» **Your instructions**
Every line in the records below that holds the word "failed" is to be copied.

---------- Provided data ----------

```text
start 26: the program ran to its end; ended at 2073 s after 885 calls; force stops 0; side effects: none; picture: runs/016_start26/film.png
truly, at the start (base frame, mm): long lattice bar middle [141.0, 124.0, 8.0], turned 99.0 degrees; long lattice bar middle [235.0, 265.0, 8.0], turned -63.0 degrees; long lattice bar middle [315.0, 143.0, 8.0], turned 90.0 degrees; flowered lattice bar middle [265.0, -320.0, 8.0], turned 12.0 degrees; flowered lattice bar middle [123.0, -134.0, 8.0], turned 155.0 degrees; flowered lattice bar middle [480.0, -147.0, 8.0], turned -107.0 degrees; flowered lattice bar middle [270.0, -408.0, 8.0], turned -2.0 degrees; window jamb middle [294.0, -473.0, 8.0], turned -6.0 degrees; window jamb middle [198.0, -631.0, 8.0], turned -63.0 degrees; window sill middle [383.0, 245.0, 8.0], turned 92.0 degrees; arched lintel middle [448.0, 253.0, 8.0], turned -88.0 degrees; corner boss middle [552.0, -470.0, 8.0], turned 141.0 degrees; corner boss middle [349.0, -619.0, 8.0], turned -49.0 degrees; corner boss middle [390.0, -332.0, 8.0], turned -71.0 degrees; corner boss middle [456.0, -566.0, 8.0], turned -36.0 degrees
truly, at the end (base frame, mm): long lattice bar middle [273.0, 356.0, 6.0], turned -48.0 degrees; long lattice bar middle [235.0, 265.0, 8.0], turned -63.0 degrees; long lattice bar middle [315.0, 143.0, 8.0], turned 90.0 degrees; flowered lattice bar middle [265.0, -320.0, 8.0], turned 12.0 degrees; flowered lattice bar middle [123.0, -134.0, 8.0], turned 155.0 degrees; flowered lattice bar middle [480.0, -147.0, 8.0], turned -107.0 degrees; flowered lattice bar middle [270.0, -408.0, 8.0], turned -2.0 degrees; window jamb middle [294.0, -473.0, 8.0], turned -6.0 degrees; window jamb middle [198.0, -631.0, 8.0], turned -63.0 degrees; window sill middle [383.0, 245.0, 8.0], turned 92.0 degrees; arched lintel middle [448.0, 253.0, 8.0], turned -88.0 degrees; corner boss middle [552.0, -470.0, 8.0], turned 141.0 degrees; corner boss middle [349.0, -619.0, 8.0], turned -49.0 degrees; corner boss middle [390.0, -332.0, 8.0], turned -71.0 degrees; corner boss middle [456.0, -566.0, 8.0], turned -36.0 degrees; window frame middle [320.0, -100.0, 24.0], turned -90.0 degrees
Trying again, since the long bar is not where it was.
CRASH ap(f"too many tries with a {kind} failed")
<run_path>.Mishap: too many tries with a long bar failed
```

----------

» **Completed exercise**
CRASH ap(f"too many tries with a {kind} failed")
<run_path>.Mishap: too many tries with a long bar failed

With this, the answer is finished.